Monday, September 12, 2011

The Great Switcheroo

So the great day has finally arrived.

As of August 31st, I have officially been laid off from my job. For those of you who know me, you'll know that THIS IS GREAT NEWS! It means that I can get back to my real passion: staying home with my kids.

This news is made even more exciting by the fact that my husband was called back to work just 3 days after I got the news of my lay off. I don't believe in coincidence, I believe in God's plan, and this is obviously His hand at work in our lives.

I thank all of you who have been praying for us during this extremely tough year. I know I haven't posted much at all, but hopefully I will be able to remedy that soon now that I have more time on my hands.

Thursday, June 2, 2011

U2 and Me too!

Hubs and I have a very exciting weekend planned...


We're packing the car, we're leaving the kids and dogs behind, and we're escaping to Seattle so that I can meet my new boyfriend, Bono. Oops! I mean, so we can scream and go crazy and have a great time together. :)

I love U2. I know they're not the greatest musicians in the whole world. I know they're not the greatest song writers or greatest lyricists on the planet. To all you haters out there, I know. I do. Really.

But here's the thing about U2, they have a lead singer who can sell it.

Plus, Achtung Baby and Joshua Tree were pretty much the sound track of my college years. Which, is kind of funny considering I'm really not THAT old. But obviously, I'm old enough for U2.

In addition to Bono, we'll be enjoying a swank hotel room within walking distance of the concert venu AND I'm hoping to convince Hubs to take me to the glass museum. U2, and glass. Love it!

All brought to yours truly thanks to Dear Husband who bought me the tickets as a surprise birthday present not last December, but the one before that. I tell ya, the man's a keeper!

And just in case you're wondering, here's my favorite U2 song:

Monday, May 30, 2011

What's up?

Obviously, blogging hasn't been my forte lately.

Mostly I'm just trying to make it through each day, and when I'm done I fall into a heap in front of the tv. No time for writing, or communicating with the outside world in any way. Well, except maybe Facebook but that's a different story.

Our life is still complicated, but I'm beginning to think that it just always is.

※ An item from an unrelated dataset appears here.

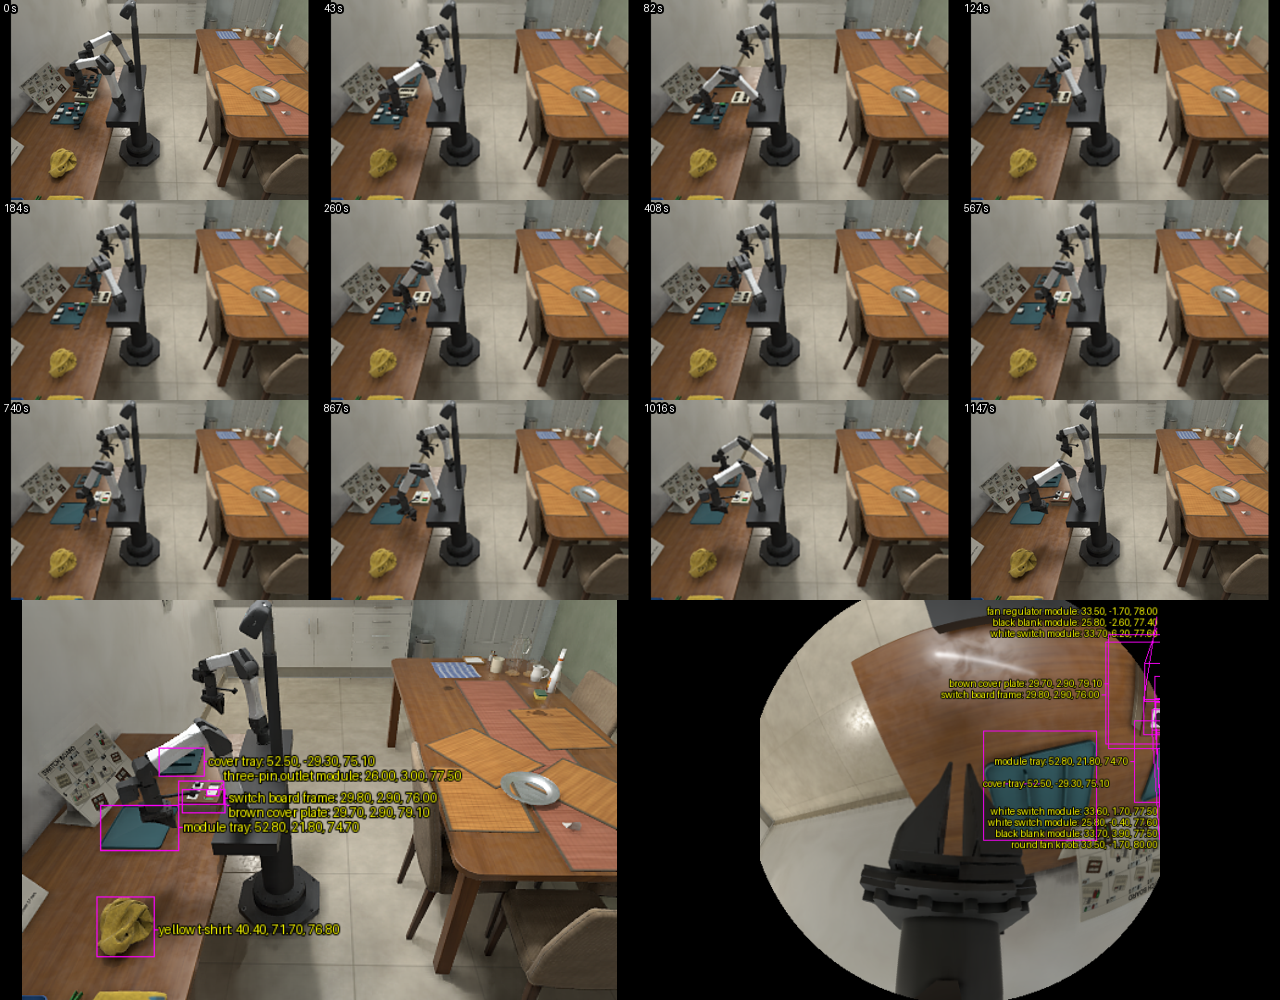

For the past two years I've lived with an injured husband and twins to care for. It's been a marathon of sorts. But we have seen major progress. Hubs got his shoulder surgery... FINALLY! He's still the stay-at-home parent, there's probably going to be some issues with his employer letting him come back and under what conditions. Again, it's complicated. We're not sure when that will all come about, but we're not stressing about it either. At this point, whatever is going to happen will happen.

I'm still enjoying my job, but I'm getting tired. I'm trying to slow down and take time for myself when I can. Relax when I can. But it's hard to do that.

My girls will be 4 years old in just a couple weeks. I can hardly believe it. It seems like just yesterday I held them for the first time. And now they're not babies any more, they're big girls. Or so they keep reminding me. How did that happen?

Anyway, I'm still here. I'm still doing ok. Life is hard, but it's getting better, there's more reason to be hopeful.